Он взял двустволку, повертел в руках.
— Яшина метелка,— сказал он задумчиво, и Бронислав понял, что Емельяновы назвали старшего сына в честь покойного дяди.— Так и называл свою двустволку метелкой. Вот увидишь, Николай Савельевич, грозился, придет время, она у тебя из-под носа выметет всех белок, и лисиц, и выдр, и рысей... А то ведь я, знаете, пушнину промышляю.
Он подошел к верстаку, положил ружье, почистил курки наждачной бумагой. Смазал.
— Ну, здесь все в порядке, поглядим, что там внутри,— он взял отвертку и начал отворачивать затворы.

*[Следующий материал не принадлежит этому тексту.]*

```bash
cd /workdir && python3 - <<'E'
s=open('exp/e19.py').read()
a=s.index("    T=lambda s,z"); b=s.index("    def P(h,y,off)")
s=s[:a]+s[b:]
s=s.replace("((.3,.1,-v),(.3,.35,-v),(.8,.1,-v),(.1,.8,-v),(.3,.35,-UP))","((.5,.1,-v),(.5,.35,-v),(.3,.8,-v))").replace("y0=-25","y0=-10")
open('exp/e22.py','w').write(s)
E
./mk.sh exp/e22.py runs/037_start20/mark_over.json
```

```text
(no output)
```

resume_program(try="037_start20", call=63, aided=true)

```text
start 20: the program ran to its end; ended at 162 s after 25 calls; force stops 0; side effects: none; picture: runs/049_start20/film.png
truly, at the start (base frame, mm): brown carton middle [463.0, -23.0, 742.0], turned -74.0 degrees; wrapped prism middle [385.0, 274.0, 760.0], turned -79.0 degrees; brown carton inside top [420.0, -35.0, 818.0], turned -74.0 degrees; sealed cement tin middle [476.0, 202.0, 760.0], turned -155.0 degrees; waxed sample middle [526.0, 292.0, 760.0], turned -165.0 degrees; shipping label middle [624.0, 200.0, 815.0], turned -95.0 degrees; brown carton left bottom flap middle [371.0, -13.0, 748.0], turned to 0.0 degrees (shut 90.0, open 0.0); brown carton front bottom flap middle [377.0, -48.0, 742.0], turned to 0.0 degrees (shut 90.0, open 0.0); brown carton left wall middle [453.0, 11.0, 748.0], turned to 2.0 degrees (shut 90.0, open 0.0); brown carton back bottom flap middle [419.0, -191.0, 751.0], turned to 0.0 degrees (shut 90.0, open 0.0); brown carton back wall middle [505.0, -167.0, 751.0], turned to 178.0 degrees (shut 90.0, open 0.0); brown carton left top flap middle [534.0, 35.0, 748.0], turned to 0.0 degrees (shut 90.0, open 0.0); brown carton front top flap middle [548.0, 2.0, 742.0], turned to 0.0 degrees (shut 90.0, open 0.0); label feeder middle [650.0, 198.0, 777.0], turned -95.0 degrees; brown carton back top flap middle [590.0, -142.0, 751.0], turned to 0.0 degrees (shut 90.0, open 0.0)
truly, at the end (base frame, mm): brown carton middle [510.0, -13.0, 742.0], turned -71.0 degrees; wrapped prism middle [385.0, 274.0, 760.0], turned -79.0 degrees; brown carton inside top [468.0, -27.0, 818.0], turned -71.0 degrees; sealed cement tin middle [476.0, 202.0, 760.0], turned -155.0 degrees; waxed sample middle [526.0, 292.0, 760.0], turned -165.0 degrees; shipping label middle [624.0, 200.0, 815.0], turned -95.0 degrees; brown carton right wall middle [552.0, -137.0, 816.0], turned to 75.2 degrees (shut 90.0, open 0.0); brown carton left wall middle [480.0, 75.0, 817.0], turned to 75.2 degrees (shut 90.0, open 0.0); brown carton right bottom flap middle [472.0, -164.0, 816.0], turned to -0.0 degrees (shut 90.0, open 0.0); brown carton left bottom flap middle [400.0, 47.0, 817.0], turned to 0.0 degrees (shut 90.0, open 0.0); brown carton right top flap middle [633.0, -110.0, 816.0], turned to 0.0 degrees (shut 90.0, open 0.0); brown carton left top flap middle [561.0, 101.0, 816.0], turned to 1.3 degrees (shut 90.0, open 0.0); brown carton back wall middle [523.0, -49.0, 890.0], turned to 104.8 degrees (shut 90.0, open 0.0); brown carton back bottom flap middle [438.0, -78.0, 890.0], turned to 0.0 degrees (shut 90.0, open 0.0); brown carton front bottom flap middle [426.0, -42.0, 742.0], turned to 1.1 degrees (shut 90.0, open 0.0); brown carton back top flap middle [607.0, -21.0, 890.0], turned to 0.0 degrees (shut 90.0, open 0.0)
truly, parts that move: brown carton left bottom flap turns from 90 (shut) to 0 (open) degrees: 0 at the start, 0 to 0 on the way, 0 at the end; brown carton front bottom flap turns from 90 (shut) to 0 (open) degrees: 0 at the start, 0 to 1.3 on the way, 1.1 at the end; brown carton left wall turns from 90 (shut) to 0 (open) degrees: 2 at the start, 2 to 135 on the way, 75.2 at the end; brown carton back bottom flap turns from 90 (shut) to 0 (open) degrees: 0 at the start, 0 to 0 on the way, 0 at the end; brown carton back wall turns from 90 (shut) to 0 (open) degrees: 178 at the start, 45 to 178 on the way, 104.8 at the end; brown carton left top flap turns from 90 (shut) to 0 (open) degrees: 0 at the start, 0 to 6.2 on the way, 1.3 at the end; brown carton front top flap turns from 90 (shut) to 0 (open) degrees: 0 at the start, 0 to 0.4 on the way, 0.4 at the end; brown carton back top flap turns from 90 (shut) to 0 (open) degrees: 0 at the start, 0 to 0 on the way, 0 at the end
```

Бронислав молча наблюдал, как ловко и умело он орудует своими толстыми пальцами. Широкоплечий, с бычьей шеей, здоровым румянцем, зубами, как у молодого, с каштановой бородой, которую лишь слегка тронула седина, хотя ему было уже лет шестьдесят, Чутких излучал какую-то чистую силу и благодушие. Он был красив, все детали его внешности гармонично дополняли друг друга, хотя к некоторым из них в отдельности можно было бы придраться. Например, слишком широкие скулы и кустистые брови смягчал небольшой прямой нос, с пухлыми детскими губами соседствовал уродливый шрам на щеке, напоминавший, что этот человек не всегда бывает благодушен.
Какая-то тень сзади застила свет.
— Что такое, Евка? — спросил Чутких, не оборачиваясь.
— Ничего. Пришла поглядеть, кто это у тебя.
У Евки был низкий, грудной голос. Она стояла на пороге, скрестив руки на груди, и рассматривала Бронислава безо всякого стеснения. Высокая, крепкая, это бросалось в глаза прежде всего, потом уже видно было, что гордая и, наконец, что недурна собой, этакая светловолосая кариатида.
— Моя дочь, Евка,— представил ее Чутких, по-прежнему не поднимая глаз от работы.
— Евдокия Николаевна,— поправила она.
— Николаевна,— подтвердил отец. Бронислав поклонился.
— Я бы с первого взгляда узнал, что это ваша дочь. Чутких фыркнул, что могло означать и согласие, и
возражение, Евка же отвернулась и ушла. Она шла крупными мужскими шагами, слегка покачиваясь в бедрах. Толстая, до колен, коса с вплетенной в нее лентой подрагивала при каждом ее движении.
— Ружье старое, но еще послужит,— сказал Чутких, возвращая двустволку.— В стволах может быть ржавчина, я туда засунул тряпки, смоченные в керосине, дня два-три пусть полежат, потом протрешь, смажешь... Откуда у тебя этот пес? — спросил он вдруг, глядя на Брыську.